Image via Probing Anisotropic Superfluidity in Atomic Fermi Gases with Rashba Spin-Orbit Coupling. Credit: Phys. Rev. Lett. 107, 195304 (2011).
Quantum physicists have shown that superfluid gases can conduct without experiencing any resistance, possibly paving the way to help model the early Universe in the lab.
The scientists published their findings in the journal Nature. Atoms within superfluids do not experience resistance since they exploit quantum effects to band together. This allows them to perform strange feats, like flowing up the walls of their containers. These atoms should also be able to conduct through a narrow channel, without feeling any resistance caused by the confined space, in the same manner as the electrons in a superconductor move without any electrical resistance.
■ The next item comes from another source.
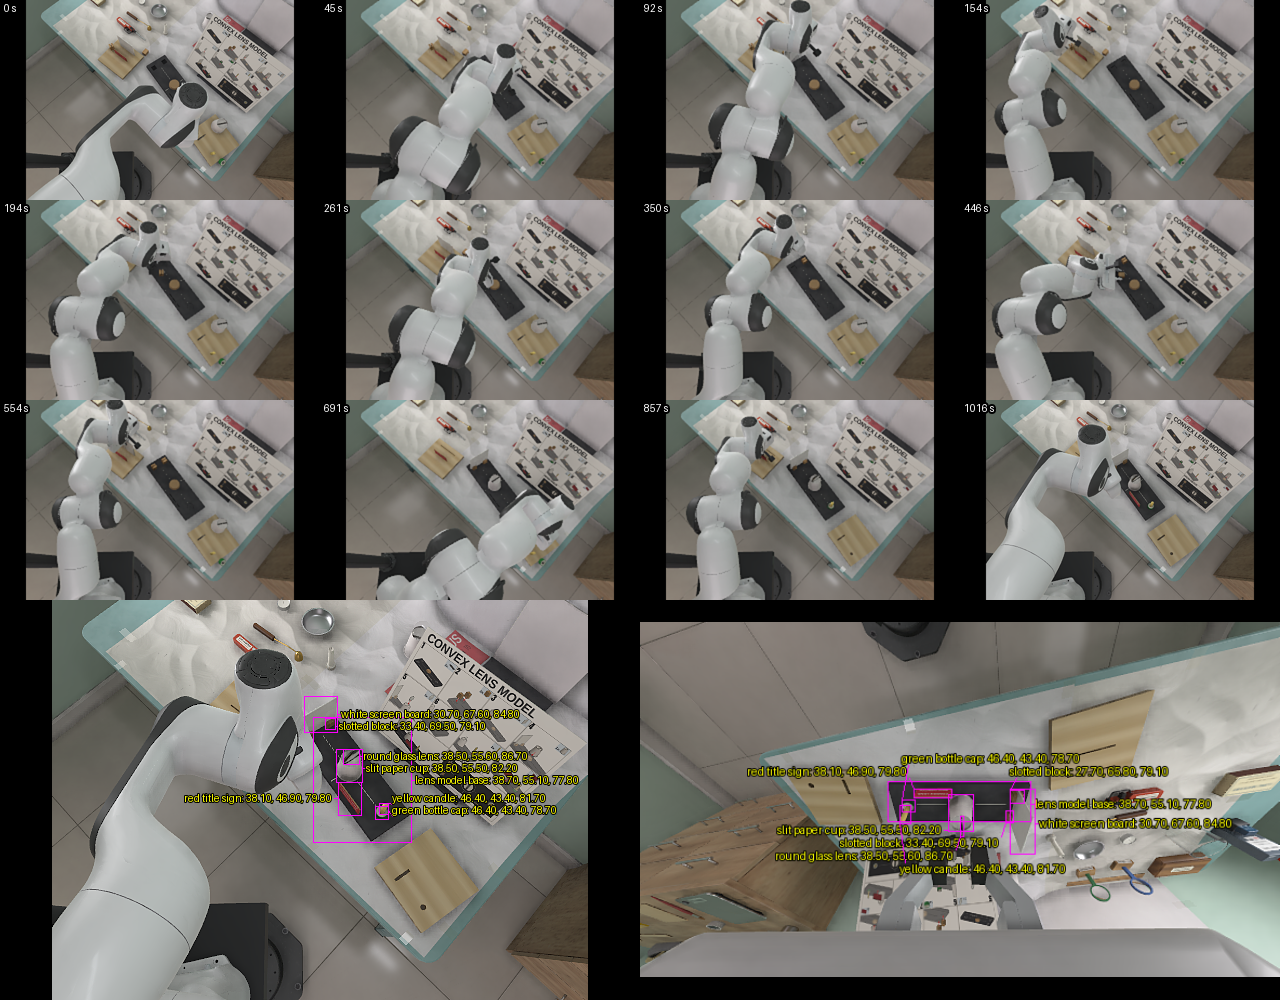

Tilman Esslinger, a quantum physicist at the Swiss Federal Institute of Technology (ETH) in Zürich, and his colleagues started by manipulating a cloud of lithium atoms, chilled to just less than a microkelvin above absolute zero. Using lasers, they were able to squeeze the gas into a dumbbell shape to create two reservoirs of atoms linked by a narrow bridge, placing more atoms on one side than on the other. The bridge was closed using a ‘gate’ laser. In the beginning, the cloud was not a superfluid, just a normal atomic gas. The team lifted the gate and atoms began to drift across the bridge at about 5 millimeters per second. A magnetic field was then applied to the gas, which forced it into an exotic quantum state. When the experiment was repeated with the same superfluid, the team noticed a change. There was no resistance in the channel and the atoms sped up to around 30 millimeters per second.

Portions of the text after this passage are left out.